I am close to my younger brother and we speak at least once a week. These exchanges usually include his referring to money problems. He and his wife are in their 40s, on good salaries, have two young children and a mortgage. At the end of each month, cash is unavailable and they have been caught out by repayments and large bills. I have happily bailed them out on a couple of occasions, but worry about their long-term stability.

It seems to me that they need to review their finances, cut back a little on outgoings and put away a small amount each month. I’ve tried to gently suggest this but, understandably, my brother wants sympathy rather than financial advice. If we get on to this subject, he tends to say, “You’ve had it easier than me.” This is true in some ways, and reopens a general feeling that our parents believe me to be a sensible success and my brother a bit careless, despite his steady family life and well-paid job.

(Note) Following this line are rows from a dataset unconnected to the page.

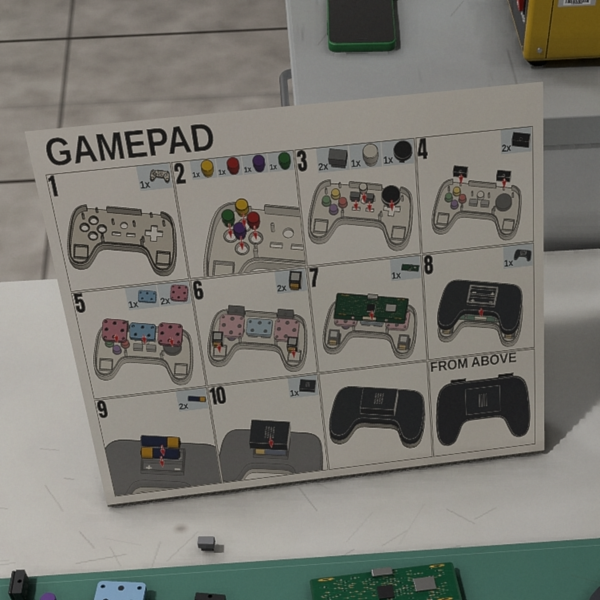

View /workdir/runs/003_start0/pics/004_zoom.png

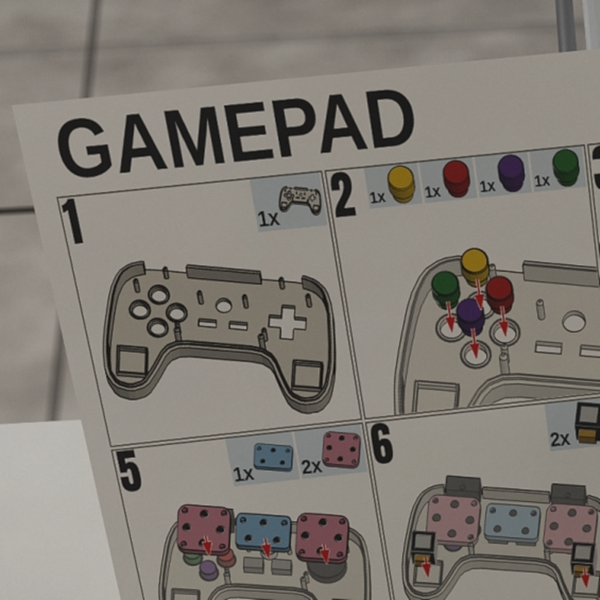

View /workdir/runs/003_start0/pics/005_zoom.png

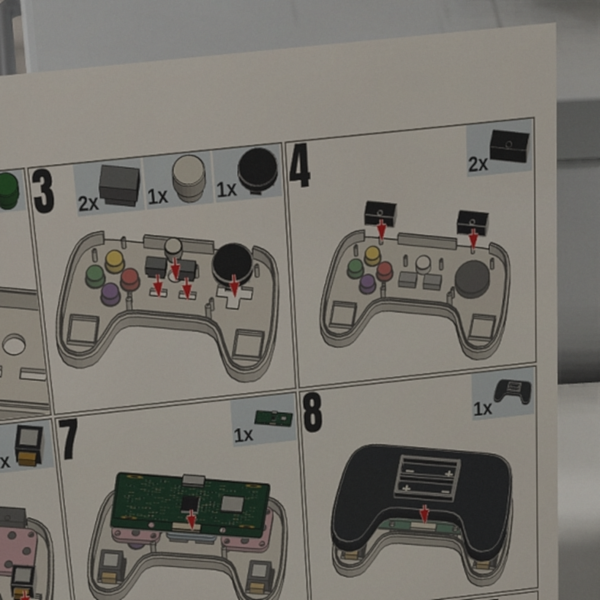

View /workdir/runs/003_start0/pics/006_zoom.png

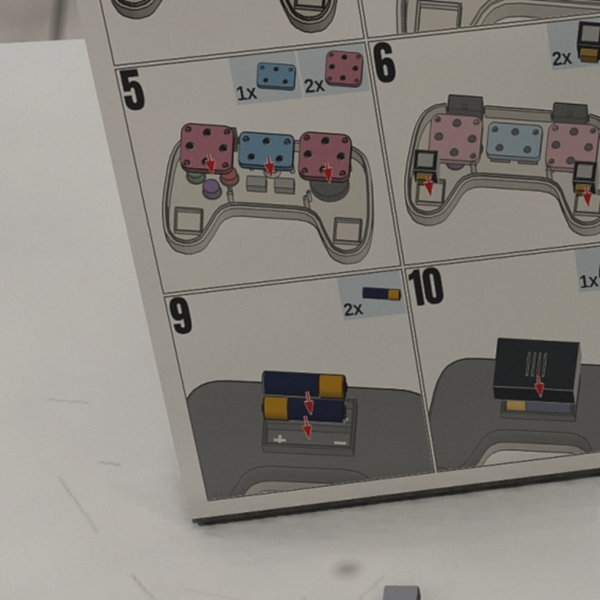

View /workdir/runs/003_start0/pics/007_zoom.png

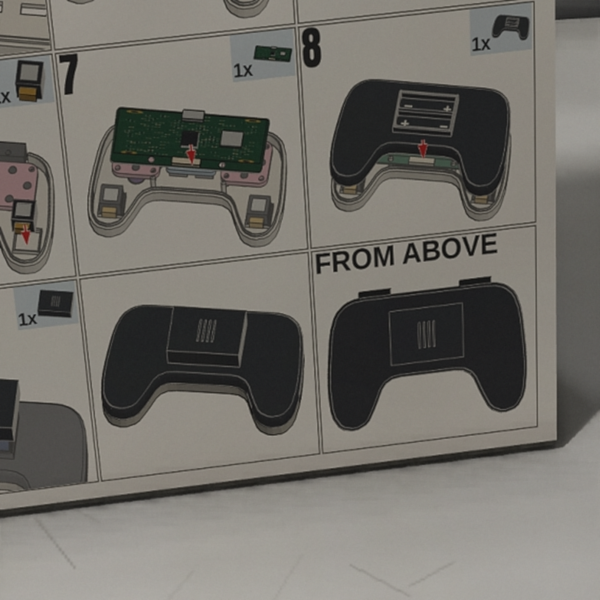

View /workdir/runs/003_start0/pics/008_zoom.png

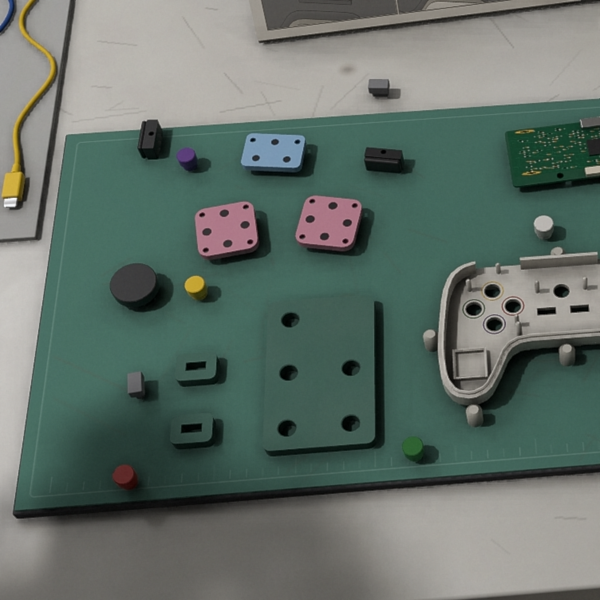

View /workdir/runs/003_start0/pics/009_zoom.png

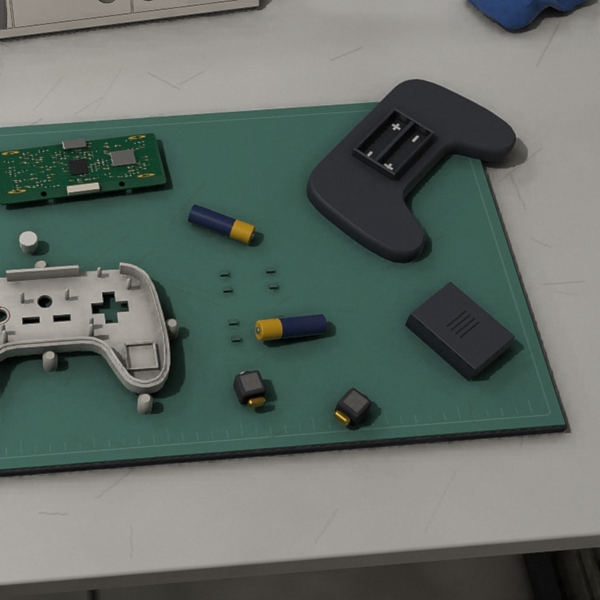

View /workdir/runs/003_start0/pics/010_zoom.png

I sometimes imagine paying a financial adviser to help them. However, I suspect such services are more about investing savings in stocks and shares. My brother’s family are not actually in debt, apart from a fairly average mortgage. Should I just butt out and mind my own business? I could simply make sympathetic comments when my brother vents about their financial hardships.

I found your letter really interesting. On the surface it seems fairly simple, but what roots lie underneath this?

In families, people end up playing roles – sometimes because they’ve been given them by a parent (“you’re the responsible one”, etc), or as children they find themselves filling gaps in the family dynamic and then, even when they grow up, it can be hard to break away from these roles. This is how and why you get people who act one way at work or with friends, but revert to type when they are back with family members, often leaving new partners slightly aghast when they see it for the first time.

I consulted Dr Sarah Helps, a psychologist and psychotherapist (aft.org.uk), whose first question was to wonder “about responsibility in this family and how it is that you, as an older sibling, have the idea that you have to look after your younger sibling?” Because this goes far beyond the small-child role of an older sibling occasionally helping out a younger one, doesn’t it? Your brother is a grownup with a family and a job. But him complaining about his situation triggers something in you.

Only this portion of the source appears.